"Een kunstenaar tracht steeds de dingen te achterhalen waar niet mee te spotten valt. En als je ze niet vindt, dan maak je ze…".
Deze zin van van dichter Leonard Nolens spookt de afgelopen dagen door mijn hoofd, sinds ik las dat de makers van South Park geen grappen meer gaan maken over Donald Trump, omdat hij zelf een grap is. Ik snap dat.
De avond voor Trump werd verkozen, was ik op een 'verkiezingsavond' in een theater. Er stond een popcornmachine en er waren veel grappen over Trump en af en toe een parodietje.

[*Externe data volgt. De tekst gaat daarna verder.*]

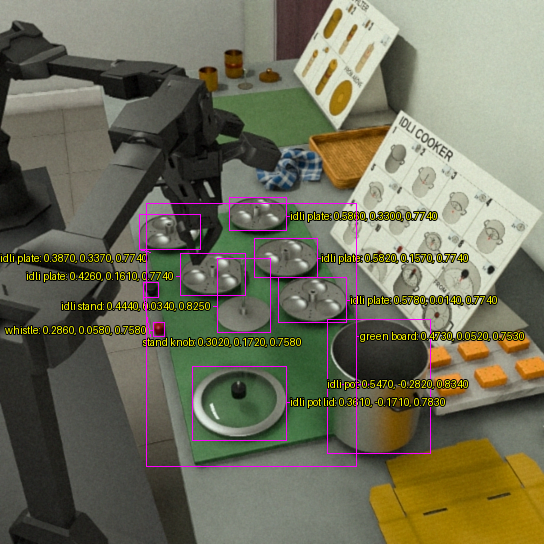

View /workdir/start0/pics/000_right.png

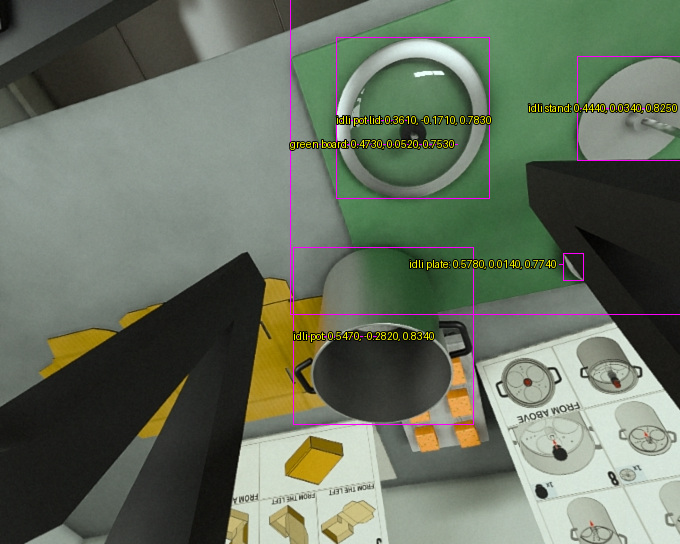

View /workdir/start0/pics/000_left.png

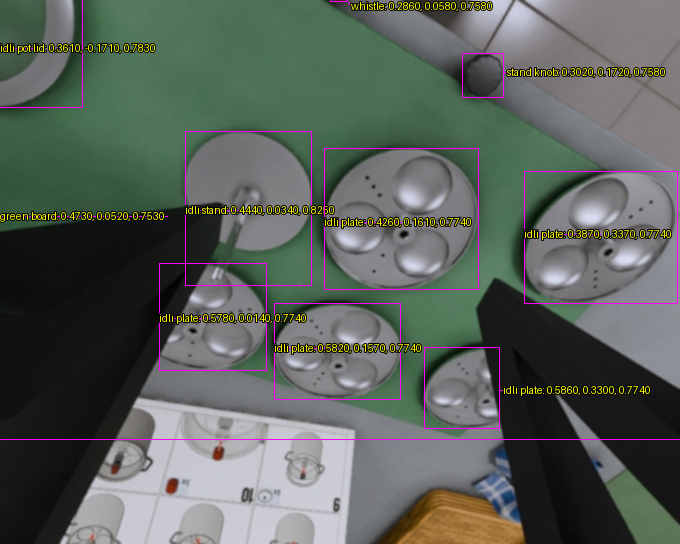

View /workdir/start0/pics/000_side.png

Ik voelde me misselijk, het deed me denken aan de momenten in horrorfilms dat mensen, voor ze weten dat ze er allemaal aangaan, zeggen: "Ha ha, we gaan er straks allemaal aan…". Als kijker weet je dan dat het lachen hen snel zal vergaan.
Zoals het lachen ons verging de dag na de verkiezingsavond.
Nu is het niet leuk meer, dacht ik. Nu is het niet grappig meer, dacht ik. En dat luchtte op. De eeuwige behoefte om dingen op de hak te nemen viel van me af, Trump is een acteur, dus hoef ik niet meer te spelen. Trump bedient zich van fictie, dus moet ik de waarheid spreken. Als politici toneel spelen, dan moeten kunstenaars de waarheid spreken. Tuurlijk kun je ze belachelijk maken, maar dat is het spelletje meespelen. Zij maken zichzelf belachelijk en jij zet daar een vergrootglas op. Als er maar gelachen kan worden. Dan kunnen zij zich daar weer boos over maken, waardoor het nog langer nergens over gaat.
De tekst gaat verder onder de foto.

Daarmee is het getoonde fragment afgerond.